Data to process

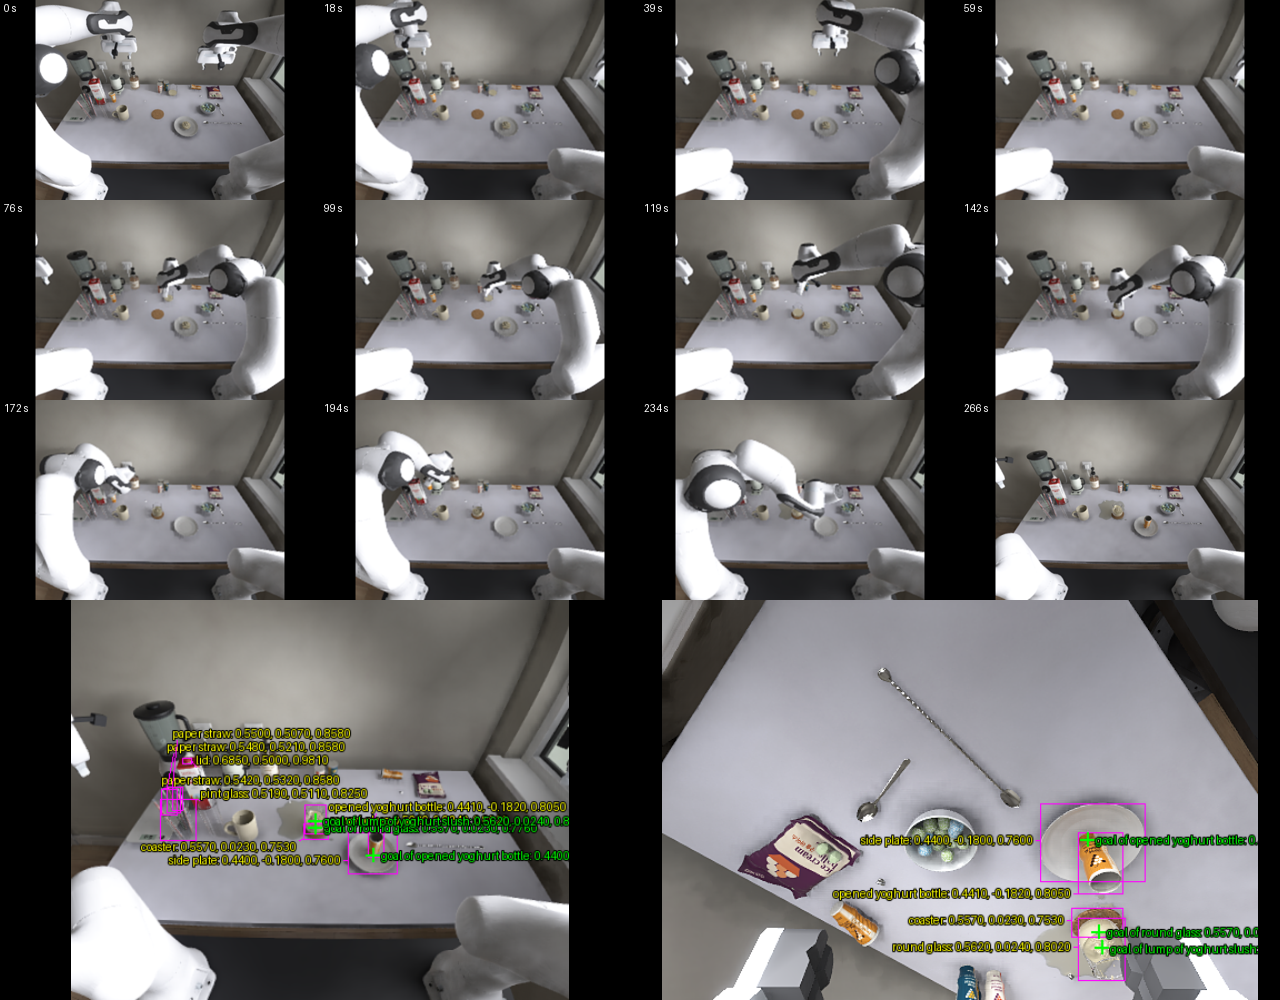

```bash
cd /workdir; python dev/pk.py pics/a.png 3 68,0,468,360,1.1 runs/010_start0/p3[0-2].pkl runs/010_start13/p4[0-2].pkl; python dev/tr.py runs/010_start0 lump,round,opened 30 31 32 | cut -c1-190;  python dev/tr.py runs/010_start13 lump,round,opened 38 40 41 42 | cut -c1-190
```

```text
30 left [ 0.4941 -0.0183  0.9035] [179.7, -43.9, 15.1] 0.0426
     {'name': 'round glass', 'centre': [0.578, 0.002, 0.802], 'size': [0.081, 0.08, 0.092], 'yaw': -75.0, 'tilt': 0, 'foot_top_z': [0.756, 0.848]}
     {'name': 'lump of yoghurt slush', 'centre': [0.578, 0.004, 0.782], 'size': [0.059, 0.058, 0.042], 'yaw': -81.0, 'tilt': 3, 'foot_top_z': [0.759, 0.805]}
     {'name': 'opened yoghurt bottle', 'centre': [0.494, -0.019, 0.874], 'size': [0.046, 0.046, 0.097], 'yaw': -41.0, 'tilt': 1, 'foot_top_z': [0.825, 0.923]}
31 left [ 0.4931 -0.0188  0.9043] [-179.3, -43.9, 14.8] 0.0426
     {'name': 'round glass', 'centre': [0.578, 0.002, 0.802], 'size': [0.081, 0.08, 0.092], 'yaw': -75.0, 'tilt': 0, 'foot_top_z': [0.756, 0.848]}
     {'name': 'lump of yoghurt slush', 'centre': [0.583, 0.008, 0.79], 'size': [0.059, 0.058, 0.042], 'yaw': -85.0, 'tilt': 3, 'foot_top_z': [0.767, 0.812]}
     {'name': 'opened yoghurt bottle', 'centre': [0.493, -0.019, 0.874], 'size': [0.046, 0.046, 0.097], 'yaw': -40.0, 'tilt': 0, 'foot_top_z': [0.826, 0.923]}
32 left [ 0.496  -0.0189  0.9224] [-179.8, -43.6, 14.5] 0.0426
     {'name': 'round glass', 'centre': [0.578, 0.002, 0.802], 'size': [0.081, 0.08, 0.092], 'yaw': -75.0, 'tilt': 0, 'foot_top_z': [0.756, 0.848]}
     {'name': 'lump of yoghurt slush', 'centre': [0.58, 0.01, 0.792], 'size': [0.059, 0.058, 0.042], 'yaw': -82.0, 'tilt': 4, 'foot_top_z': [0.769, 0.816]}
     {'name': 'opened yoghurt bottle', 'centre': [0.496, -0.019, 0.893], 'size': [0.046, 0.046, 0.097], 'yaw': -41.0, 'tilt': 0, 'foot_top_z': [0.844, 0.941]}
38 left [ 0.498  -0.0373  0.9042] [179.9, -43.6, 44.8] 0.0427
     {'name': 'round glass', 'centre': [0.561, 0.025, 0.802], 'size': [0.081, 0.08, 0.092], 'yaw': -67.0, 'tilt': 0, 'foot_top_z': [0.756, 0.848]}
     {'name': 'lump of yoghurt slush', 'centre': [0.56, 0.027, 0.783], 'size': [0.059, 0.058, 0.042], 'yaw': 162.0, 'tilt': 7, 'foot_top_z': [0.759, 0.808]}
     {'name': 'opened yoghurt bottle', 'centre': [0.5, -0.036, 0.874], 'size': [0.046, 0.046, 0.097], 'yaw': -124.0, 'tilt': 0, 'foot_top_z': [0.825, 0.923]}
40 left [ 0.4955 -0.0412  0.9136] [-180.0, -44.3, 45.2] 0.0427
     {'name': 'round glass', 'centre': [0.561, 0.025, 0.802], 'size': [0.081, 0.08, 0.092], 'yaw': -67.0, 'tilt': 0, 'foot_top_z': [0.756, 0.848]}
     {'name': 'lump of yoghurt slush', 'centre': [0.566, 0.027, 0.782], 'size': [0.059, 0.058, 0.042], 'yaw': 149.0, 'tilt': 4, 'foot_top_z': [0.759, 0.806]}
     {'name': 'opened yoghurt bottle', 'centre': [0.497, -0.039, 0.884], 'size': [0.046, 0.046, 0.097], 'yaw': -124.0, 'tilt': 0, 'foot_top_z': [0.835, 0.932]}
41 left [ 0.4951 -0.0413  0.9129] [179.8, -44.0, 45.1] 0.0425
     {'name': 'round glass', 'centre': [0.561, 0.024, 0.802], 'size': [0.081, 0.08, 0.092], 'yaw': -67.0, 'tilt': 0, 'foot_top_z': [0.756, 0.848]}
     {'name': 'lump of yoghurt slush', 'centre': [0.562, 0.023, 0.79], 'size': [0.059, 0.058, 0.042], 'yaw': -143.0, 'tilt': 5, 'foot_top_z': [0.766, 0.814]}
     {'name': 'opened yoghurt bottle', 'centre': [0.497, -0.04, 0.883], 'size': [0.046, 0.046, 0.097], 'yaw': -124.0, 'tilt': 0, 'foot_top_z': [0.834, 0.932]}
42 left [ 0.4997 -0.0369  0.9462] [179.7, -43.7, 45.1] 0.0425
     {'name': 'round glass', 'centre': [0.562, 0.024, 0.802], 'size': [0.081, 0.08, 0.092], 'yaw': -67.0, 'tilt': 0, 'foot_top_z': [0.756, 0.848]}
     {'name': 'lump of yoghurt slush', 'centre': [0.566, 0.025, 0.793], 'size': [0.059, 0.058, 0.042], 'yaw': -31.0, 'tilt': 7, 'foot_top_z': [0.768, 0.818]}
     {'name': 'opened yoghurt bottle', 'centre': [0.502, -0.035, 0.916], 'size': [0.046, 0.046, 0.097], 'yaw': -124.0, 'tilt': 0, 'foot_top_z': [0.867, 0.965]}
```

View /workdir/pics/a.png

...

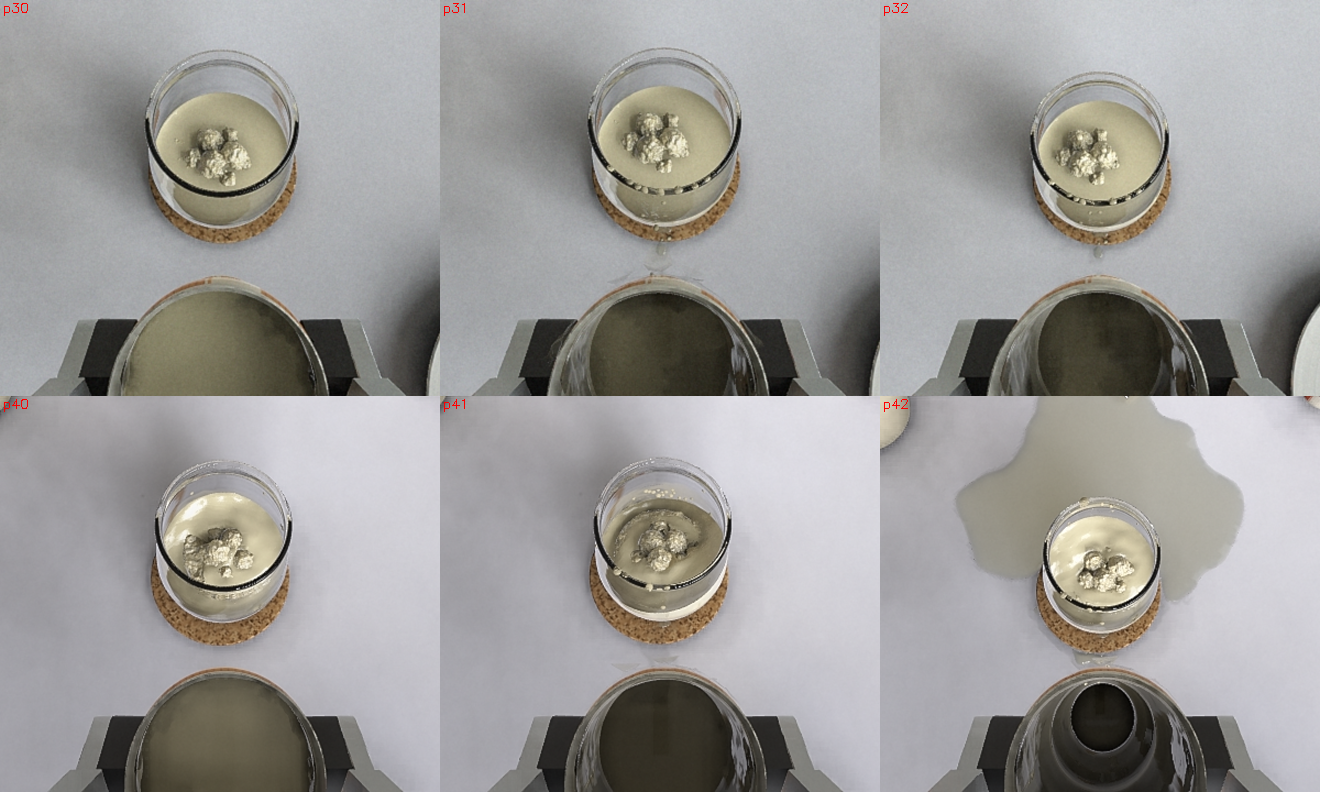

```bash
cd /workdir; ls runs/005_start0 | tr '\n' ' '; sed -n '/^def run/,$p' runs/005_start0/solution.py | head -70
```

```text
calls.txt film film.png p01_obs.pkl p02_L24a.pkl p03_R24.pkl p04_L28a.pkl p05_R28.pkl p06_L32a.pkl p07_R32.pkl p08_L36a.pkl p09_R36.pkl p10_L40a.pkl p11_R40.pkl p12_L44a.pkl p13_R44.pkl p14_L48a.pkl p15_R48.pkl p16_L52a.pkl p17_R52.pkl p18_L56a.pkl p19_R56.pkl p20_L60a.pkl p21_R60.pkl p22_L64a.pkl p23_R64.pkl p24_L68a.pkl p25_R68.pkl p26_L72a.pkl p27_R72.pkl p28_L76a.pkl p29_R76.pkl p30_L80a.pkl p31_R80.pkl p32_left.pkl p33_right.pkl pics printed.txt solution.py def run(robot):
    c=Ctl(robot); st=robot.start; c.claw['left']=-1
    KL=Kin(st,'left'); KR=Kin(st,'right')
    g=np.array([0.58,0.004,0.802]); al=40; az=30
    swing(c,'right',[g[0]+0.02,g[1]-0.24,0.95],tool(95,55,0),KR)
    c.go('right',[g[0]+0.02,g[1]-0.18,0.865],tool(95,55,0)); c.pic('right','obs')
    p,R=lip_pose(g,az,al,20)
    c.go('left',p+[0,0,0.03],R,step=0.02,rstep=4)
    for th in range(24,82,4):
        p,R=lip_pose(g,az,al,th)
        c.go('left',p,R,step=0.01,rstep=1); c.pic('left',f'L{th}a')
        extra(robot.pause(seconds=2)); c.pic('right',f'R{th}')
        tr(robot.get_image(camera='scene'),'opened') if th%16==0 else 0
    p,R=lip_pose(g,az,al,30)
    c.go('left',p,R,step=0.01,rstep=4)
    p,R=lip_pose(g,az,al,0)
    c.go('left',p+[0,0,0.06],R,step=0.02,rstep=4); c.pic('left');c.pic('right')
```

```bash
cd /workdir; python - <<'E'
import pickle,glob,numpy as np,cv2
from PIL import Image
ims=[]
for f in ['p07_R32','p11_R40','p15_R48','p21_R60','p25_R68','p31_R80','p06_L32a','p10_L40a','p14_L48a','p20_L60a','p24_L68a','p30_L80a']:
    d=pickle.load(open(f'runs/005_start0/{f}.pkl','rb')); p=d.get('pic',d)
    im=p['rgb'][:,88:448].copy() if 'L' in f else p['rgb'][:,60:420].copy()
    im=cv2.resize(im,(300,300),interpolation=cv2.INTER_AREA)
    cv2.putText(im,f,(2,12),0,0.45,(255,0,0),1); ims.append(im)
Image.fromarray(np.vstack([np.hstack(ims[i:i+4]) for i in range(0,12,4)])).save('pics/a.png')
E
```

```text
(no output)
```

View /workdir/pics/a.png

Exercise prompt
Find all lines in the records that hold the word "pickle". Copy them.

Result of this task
import pickle,glob,numpy as np,cv2
    d=pickle.load(open(f'runs/005_start0/{f}.pkl','rb')); p=d.get('pic',d)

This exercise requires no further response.